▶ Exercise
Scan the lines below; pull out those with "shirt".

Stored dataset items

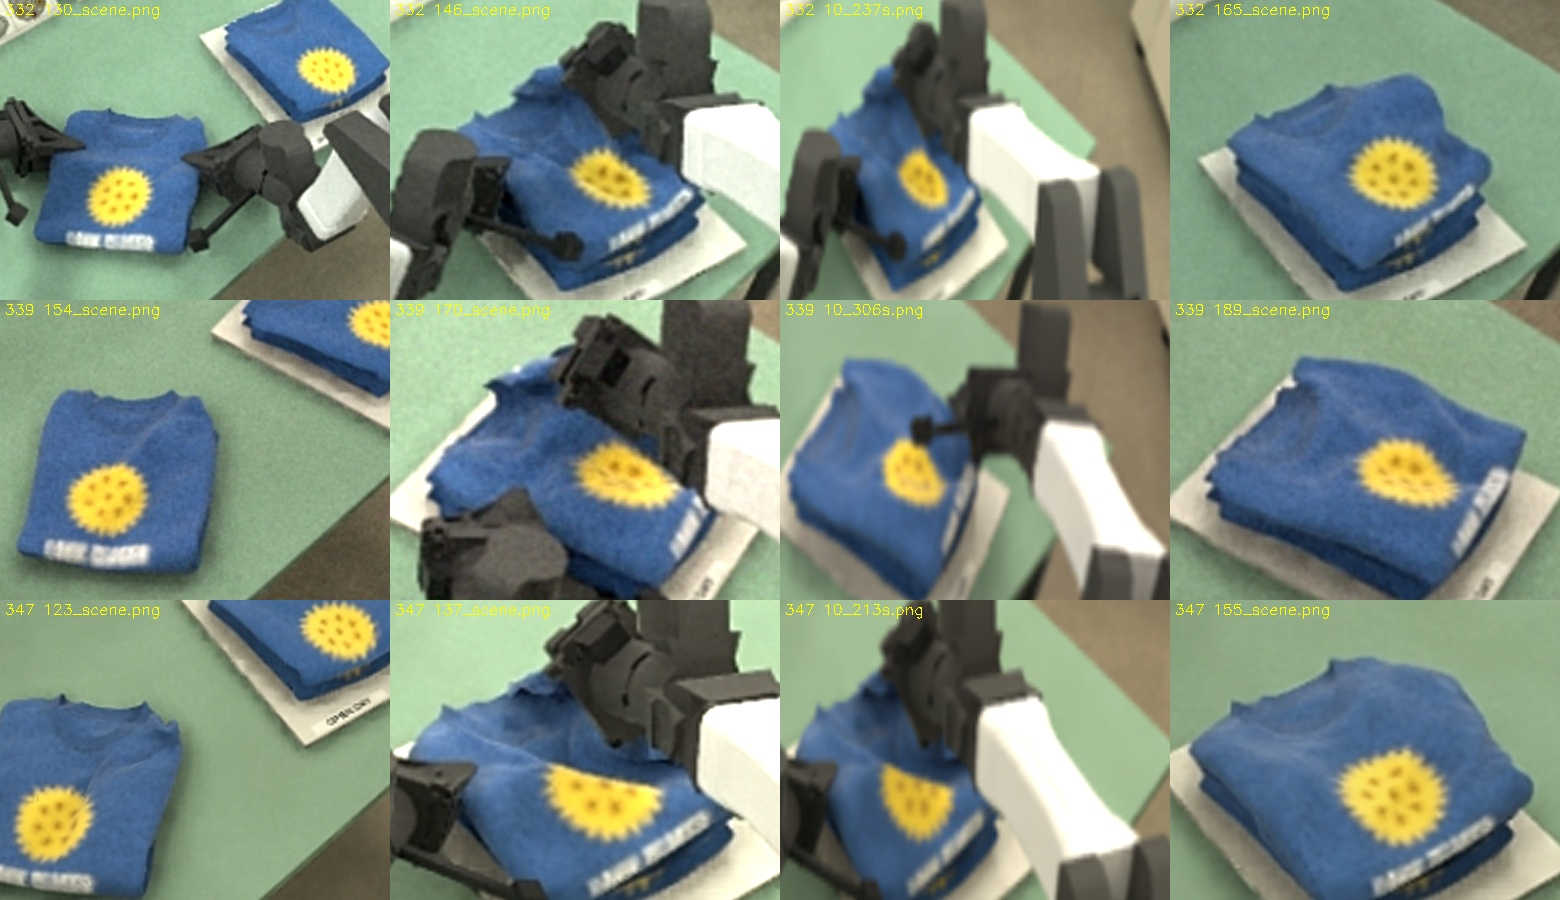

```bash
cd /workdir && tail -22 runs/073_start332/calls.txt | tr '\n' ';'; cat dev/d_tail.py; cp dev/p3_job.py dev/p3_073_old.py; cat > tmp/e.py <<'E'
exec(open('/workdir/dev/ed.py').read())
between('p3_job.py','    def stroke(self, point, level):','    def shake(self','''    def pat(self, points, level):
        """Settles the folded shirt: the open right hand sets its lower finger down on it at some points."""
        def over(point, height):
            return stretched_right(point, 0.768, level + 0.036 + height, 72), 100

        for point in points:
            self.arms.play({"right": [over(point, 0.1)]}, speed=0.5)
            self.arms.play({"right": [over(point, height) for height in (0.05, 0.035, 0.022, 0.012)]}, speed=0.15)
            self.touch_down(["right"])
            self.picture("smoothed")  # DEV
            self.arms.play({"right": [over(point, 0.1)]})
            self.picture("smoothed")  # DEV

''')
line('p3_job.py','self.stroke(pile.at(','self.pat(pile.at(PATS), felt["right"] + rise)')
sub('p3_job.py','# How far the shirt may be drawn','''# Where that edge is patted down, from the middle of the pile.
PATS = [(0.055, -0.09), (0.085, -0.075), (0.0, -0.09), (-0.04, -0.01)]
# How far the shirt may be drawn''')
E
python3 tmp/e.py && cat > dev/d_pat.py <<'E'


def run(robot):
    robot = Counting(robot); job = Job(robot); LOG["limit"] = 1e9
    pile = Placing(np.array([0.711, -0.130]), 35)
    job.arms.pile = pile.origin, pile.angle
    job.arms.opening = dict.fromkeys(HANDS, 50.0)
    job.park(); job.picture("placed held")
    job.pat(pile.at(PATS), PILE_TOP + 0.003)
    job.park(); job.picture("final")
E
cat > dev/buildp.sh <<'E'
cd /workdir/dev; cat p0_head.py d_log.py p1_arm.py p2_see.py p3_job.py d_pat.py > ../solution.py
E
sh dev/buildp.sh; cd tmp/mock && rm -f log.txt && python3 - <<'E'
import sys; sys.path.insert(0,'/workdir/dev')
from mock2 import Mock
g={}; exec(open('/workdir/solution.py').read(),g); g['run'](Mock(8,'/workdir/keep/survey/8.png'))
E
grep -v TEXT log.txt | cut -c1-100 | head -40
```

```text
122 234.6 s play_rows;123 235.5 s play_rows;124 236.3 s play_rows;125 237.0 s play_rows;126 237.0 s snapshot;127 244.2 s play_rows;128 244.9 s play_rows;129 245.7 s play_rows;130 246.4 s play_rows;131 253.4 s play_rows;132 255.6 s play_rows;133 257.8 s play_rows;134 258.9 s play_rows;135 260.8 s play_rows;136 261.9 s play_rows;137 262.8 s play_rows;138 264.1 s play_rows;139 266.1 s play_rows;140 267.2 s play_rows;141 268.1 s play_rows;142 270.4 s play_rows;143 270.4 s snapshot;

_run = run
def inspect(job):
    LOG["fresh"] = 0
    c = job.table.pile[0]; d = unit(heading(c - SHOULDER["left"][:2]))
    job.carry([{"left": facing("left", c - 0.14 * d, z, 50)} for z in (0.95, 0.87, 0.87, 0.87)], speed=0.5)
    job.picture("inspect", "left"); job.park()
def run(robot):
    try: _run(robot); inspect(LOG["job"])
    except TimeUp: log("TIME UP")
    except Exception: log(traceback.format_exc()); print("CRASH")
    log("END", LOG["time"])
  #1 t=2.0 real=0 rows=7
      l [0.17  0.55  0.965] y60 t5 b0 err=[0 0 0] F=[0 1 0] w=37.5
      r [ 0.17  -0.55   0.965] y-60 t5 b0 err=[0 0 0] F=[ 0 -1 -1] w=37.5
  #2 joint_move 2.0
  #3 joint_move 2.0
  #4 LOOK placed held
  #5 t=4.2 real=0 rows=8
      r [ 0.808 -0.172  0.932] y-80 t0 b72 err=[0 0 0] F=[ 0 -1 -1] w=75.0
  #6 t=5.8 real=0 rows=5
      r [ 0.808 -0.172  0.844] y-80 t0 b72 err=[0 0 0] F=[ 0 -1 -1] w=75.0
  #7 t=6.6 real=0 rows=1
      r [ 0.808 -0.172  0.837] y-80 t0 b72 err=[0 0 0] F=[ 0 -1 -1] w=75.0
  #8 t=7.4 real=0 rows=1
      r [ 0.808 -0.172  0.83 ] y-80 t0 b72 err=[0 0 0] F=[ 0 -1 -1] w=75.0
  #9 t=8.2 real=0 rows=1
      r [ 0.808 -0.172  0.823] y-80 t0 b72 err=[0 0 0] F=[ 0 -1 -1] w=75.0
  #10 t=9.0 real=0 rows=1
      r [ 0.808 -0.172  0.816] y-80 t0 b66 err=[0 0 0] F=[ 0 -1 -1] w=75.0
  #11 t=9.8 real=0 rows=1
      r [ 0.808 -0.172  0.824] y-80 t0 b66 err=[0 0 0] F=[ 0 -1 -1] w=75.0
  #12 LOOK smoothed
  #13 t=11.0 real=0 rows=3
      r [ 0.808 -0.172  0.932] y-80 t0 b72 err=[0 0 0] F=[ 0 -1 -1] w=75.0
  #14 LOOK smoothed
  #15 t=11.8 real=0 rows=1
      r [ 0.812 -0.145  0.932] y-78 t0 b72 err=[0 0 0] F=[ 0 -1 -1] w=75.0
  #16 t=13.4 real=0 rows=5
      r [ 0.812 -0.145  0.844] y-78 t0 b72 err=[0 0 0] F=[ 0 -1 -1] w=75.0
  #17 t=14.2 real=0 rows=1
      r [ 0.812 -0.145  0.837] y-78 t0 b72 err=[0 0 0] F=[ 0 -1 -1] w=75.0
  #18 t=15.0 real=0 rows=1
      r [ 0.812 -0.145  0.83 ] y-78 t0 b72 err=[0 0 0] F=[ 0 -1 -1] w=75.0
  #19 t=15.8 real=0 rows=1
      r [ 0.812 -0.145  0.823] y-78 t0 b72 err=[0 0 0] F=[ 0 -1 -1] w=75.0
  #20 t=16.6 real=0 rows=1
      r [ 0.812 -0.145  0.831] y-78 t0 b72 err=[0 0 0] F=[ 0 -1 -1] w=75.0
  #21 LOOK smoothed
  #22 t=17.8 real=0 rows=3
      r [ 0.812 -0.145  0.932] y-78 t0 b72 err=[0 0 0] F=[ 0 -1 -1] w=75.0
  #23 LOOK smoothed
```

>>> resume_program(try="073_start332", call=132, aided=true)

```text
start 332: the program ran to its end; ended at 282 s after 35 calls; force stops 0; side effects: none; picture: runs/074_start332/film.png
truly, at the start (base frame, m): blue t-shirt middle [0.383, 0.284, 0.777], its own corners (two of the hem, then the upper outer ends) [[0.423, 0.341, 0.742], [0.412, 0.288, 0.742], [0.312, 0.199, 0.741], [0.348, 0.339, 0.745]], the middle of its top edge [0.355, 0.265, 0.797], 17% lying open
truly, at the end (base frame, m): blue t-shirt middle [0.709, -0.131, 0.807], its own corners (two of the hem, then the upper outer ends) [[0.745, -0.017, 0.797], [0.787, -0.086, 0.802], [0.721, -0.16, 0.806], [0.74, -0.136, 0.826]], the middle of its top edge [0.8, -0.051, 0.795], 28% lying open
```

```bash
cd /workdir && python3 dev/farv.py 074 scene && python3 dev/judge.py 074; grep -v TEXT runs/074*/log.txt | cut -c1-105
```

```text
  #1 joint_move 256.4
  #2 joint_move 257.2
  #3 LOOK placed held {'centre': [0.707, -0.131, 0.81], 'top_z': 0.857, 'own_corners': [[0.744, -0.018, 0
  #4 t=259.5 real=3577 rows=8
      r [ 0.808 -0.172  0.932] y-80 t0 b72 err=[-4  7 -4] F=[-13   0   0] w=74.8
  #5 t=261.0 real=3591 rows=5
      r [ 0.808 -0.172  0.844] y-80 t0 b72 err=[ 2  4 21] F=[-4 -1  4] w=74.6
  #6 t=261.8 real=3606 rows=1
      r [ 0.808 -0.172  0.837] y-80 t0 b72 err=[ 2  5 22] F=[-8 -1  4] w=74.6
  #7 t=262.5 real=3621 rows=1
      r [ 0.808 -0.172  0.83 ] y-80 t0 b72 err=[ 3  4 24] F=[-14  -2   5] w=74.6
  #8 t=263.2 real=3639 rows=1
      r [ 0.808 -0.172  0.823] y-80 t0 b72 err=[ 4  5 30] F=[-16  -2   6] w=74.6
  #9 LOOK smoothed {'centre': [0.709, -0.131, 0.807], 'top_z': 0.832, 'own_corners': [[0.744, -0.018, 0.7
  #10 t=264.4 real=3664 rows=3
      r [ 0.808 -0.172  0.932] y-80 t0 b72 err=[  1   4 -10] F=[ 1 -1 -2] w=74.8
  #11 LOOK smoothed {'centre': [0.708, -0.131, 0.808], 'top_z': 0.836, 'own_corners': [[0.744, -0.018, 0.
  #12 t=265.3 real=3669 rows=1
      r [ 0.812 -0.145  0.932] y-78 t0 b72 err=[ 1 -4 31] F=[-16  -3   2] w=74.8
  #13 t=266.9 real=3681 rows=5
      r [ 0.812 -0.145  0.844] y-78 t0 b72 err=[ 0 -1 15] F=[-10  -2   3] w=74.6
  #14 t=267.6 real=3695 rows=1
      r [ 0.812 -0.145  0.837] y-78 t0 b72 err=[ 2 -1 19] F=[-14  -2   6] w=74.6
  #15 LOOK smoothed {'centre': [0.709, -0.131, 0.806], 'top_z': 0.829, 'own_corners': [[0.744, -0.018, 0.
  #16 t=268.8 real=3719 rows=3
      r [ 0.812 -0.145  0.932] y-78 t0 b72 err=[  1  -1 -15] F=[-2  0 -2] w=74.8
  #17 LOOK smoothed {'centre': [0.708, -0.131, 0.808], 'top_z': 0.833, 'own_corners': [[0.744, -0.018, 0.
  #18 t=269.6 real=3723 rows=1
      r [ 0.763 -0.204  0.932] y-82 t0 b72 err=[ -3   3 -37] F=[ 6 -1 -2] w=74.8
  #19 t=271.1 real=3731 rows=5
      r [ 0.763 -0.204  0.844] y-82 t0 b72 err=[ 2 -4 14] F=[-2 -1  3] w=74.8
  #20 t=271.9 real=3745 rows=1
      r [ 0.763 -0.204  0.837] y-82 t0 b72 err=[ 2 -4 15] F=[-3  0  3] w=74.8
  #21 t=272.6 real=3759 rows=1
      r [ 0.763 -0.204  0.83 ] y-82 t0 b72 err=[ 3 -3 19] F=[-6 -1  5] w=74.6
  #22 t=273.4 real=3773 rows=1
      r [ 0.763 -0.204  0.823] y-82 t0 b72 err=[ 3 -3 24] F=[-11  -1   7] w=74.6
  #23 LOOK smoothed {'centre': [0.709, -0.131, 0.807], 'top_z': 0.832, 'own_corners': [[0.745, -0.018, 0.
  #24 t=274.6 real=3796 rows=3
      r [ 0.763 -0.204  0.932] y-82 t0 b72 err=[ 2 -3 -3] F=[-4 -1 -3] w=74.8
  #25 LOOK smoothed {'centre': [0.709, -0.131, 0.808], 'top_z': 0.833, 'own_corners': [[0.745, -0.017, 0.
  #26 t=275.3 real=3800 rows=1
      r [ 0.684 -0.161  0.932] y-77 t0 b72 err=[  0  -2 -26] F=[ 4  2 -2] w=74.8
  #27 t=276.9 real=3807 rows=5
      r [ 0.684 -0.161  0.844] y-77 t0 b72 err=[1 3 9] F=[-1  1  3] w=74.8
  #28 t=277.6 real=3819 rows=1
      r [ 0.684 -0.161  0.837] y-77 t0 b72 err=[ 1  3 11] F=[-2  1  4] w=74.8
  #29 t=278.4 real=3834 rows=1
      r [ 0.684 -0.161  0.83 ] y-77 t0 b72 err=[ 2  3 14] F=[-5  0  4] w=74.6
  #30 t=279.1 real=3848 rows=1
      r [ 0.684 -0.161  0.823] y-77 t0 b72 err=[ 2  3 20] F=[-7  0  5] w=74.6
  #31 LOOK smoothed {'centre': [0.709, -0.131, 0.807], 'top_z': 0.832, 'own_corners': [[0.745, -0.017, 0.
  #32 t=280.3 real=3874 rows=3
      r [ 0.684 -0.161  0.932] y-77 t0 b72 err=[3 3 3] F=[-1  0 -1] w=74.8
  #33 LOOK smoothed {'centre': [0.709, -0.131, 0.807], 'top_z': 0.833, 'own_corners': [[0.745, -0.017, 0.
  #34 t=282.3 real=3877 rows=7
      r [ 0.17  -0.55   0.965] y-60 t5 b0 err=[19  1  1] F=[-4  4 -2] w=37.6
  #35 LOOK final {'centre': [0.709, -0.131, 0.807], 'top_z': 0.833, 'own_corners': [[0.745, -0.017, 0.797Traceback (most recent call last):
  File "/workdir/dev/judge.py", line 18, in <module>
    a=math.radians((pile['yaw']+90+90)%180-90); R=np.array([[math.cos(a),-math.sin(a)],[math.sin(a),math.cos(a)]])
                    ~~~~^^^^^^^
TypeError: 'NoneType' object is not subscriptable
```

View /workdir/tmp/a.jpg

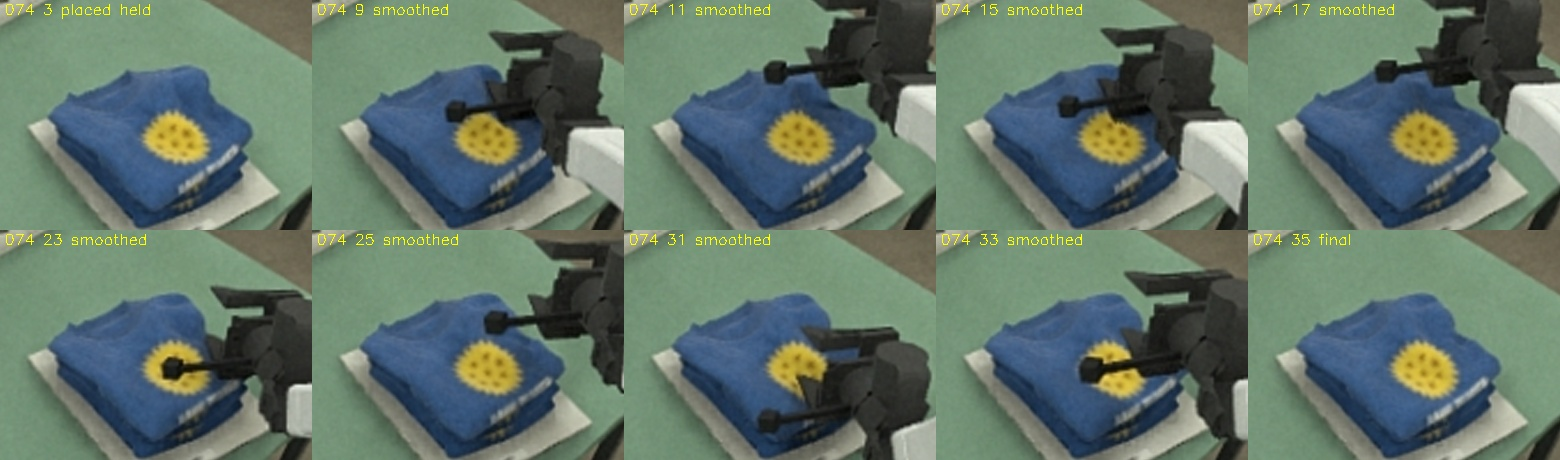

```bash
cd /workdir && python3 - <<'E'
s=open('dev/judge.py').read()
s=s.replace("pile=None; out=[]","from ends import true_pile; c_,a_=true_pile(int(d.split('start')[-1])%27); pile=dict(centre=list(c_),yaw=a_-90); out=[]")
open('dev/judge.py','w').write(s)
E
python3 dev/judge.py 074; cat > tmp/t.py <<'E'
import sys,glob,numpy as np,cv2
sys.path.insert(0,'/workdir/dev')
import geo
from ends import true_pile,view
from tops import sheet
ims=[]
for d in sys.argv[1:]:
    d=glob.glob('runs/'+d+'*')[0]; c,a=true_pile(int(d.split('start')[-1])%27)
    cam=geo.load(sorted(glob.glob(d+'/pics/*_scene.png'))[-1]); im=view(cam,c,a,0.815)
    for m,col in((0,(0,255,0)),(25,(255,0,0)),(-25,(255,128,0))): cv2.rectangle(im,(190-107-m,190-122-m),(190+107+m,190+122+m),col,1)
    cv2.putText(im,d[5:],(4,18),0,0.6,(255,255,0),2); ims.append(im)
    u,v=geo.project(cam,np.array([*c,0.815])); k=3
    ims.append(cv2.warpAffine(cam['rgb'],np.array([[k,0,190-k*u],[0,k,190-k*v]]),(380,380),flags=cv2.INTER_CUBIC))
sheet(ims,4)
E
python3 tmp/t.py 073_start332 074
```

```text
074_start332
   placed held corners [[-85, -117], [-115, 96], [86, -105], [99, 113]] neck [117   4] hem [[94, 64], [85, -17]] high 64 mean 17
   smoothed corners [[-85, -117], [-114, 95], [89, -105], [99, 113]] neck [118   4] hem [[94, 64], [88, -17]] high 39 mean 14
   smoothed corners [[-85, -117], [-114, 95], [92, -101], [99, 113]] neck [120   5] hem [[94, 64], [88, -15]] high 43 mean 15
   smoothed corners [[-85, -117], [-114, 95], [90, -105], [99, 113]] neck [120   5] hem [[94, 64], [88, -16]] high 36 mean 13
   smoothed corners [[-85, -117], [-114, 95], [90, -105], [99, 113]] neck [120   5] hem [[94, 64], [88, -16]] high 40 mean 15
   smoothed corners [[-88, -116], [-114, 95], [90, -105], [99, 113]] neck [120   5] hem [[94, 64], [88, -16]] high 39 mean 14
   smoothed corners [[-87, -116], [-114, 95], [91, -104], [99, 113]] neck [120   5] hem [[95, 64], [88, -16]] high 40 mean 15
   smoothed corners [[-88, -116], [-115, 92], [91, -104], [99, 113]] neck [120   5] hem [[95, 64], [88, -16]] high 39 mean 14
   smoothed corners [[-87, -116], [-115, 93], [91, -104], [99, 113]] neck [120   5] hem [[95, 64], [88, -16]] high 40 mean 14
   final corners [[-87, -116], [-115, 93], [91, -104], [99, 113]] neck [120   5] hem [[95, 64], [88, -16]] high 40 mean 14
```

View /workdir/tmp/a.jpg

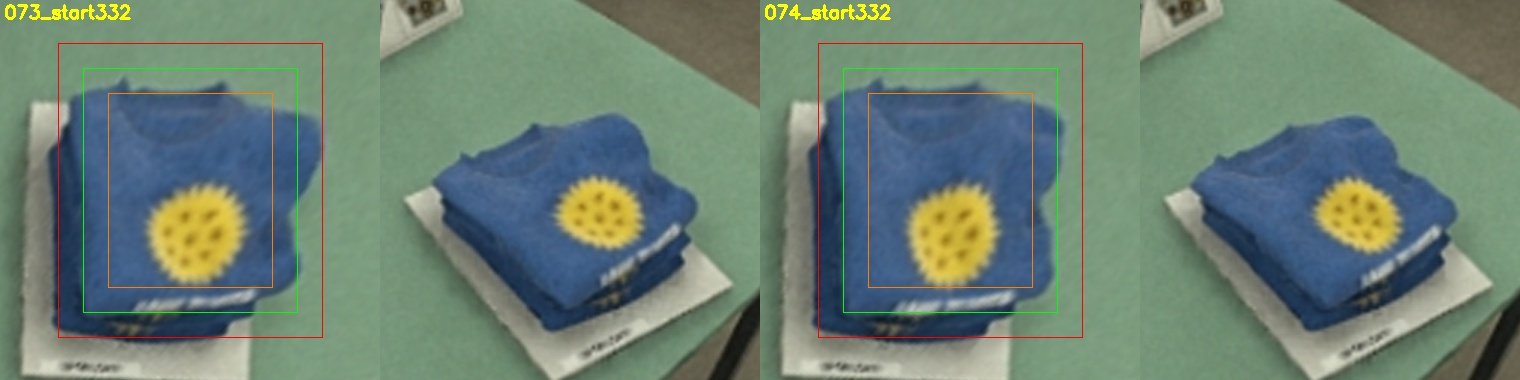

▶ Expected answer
        """Settles the folded shirt: the open right hand sets its lower finger down on it at some points."""
sub('p3_job.py','# How far the shirt may be drawn','''# Where that edge is patted down, from the middle of the pile.
# How far the shirt may be drawn''')
truly, at the start (base frame, m): blue t-shirt middle [0.383, 0.284, 0.777], its own corners (two of the hem, then the upper outer ends) [[0.423, 0.341, 0.742], [0.412, 0.288, 0.742], [0.312, 0.199, 0.741], [0.348, 0.339, 0.745]], the middle of its top edge [0.355, 0.265, 0.797], 17% lying open
truly, at the end (base frame, m): blue t-shirt middle [0.709, -0.131, 0.807], its own corners (two of the hem, then the upper outer ends) [[0.745, -0.017, 0.797], [0.787, -0.086, 0.802], [0.721, -0.16, 0.806], [0.74, -0.136, 0.826]], the middle of its top edge [0.8, -0.051, 0.795], 28% lying open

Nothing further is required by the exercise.